桑朵臉上也是閃過一絲無奈:“當時我剛開店,哪經曆過這樣的場麵,隻能安慰她咯,不過後來我找了附近的站點,幫她出了票,最後她還是趕上了。”
我好奇地問著:“出了多少。”
桑朵向我筆畫了兩根手指。
我苦笑到:“看起來你這家店,是真的從頭到尾隻坑我一人啊。”
桑朵沒有理我,而是自顧自的說道:“其實,剛開始米爾也很不理解,但是我跟她說了,如果隻出兩百的話,我就幫她聯係附近的網點,如果不同意,我就不給她幫忙,不過最後她還是答應了。”
“那是妥協吧,不過後來中了麼?”
桑朵搖了搖頭。
結果和我想的一樣:”那她不得好好謝謝你?“
“是啊,本來她剛好要去外地,經過這麼一鬨她也趕不上去外地的車子了,不過後來我才知道,她準備下注5000塊的,她說也算是因為我的關係,才避免了這次損失,所以當晚就請我吃了大餐,說是感謝我。”
我想了想,突然覺得有些不對的地方:“如果,如果,你不幫她介紹是不是她連那兩百都可以省掉?”
桑朵將目光投向了我,她的眼神裡麵充滿著玩味,仿佛是在說:“你確定?”
心中了然,的確,我是從那條路上走過來的人,對於這樣信心十足的比賽,網上還有其他途徑可以下注,隻是都是些都是不正規的平台,如果當時桑朵拒絕幫忙,走投無路的米爾一定會用更加偏激的方式,因為人的欲望一旦受到阻攔就會無限膨脹,直到找到一個合適的缺口那樣就會爆炸,到時候可能上頭的米爾就不是損失5000那麼簡單的事了。桑朵的方式的確是對當時米爾來說最合適的辦法了。

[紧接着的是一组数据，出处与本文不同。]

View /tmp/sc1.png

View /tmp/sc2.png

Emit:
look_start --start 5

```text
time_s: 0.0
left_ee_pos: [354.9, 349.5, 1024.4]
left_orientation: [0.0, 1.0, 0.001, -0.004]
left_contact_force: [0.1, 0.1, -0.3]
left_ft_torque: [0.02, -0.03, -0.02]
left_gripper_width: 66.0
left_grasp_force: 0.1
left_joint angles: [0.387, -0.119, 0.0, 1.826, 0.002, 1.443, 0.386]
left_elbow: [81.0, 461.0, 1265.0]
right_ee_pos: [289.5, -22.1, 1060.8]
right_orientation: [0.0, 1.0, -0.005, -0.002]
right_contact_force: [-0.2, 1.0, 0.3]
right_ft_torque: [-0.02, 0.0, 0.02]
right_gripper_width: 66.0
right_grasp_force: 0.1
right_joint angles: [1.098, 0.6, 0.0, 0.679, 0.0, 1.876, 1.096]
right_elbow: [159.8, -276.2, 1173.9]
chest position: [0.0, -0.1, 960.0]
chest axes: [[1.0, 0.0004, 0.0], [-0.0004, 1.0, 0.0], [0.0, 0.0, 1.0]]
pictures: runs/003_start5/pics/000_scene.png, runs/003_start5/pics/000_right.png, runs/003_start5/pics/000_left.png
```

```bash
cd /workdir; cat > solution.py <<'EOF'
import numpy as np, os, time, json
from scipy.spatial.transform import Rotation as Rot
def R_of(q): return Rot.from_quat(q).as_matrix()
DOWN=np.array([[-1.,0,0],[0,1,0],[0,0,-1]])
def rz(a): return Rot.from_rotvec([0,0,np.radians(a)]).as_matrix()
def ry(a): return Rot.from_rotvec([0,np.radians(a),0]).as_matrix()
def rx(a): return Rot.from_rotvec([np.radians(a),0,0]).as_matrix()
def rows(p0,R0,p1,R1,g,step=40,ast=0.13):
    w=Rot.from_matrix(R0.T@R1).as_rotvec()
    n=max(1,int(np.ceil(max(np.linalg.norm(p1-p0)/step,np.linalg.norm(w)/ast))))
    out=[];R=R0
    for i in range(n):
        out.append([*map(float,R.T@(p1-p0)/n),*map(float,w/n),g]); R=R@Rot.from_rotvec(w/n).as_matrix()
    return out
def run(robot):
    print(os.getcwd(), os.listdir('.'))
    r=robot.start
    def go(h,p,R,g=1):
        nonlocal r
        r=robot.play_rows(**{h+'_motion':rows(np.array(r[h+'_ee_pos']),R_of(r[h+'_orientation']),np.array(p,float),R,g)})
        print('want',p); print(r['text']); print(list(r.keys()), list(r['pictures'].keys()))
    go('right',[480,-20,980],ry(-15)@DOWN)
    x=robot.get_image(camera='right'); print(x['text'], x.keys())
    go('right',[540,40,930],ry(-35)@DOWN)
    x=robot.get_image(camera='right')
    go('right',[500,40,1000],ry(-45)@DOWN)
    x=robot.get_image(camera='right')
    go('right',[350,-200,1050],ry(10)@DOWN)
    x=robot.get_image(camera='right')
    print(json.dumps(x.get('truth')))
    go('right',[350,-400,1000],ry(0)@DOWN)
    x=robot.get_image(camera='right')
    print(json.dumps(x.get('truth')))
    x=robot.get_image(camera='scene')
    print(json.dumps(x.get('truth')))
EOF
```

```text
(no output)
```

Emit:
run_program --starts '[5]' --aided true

明白了桑朵的意思後,我又問道:“那這個和她討厭我有什麼關係?”
桑朵沒有急著回答,而是看著我吐出的煙霧,陷入沉思。
我也並不著急,而是靜靜地等待著。
過了一會桑朵說道:“後來,我們成了朋友,晨陸,你知道麼,米爾其實很優秀,她從小就學習鋼琴,在12歲的時候就過了鋼琴十級,如果不是因為這些,現在的她隨便找個音樂顧問的工作都能過得很好。”
桑朵的話直接讓我的大腦停止了思考,真的很難想象,那個潑婦怎麼跟鋼琴那麼優雅的樂器聯係在一起,要知道鋼琴是一門需要大量金錢投入才能出成績的一門技能,眼前的米爾怎麼可能
看出我心中的疑惑,桑朵說道:“米爾的家裡條件很不錯的,隻是因為米爾大學的時候家裡因為生意失敗,父母欠下了很多錢,為了躲債他們拋下了米爾,至今都沒有聯係過她。”
“這些,都是她跟你說的?”我不解地問著。
桑朵點了點頭。
“我和你說,賭狗都會給自己營造人設,就是為了博取你的同情,然後向你借錢。”
“我聽過她彈的鋼琴,就在動車站的中央,她彈的是夜曲,是肖邦的《降e大調夜曲》,雖然我不懂音樂,可是通過這些我願意相信她。”
我想起了動車站中央擺放的鋼琴,幻想著米爾在上那彈著肖邦的樣子,手中的香煙逐漸燃儘,可是我的內心的仍然沒有得到安寧。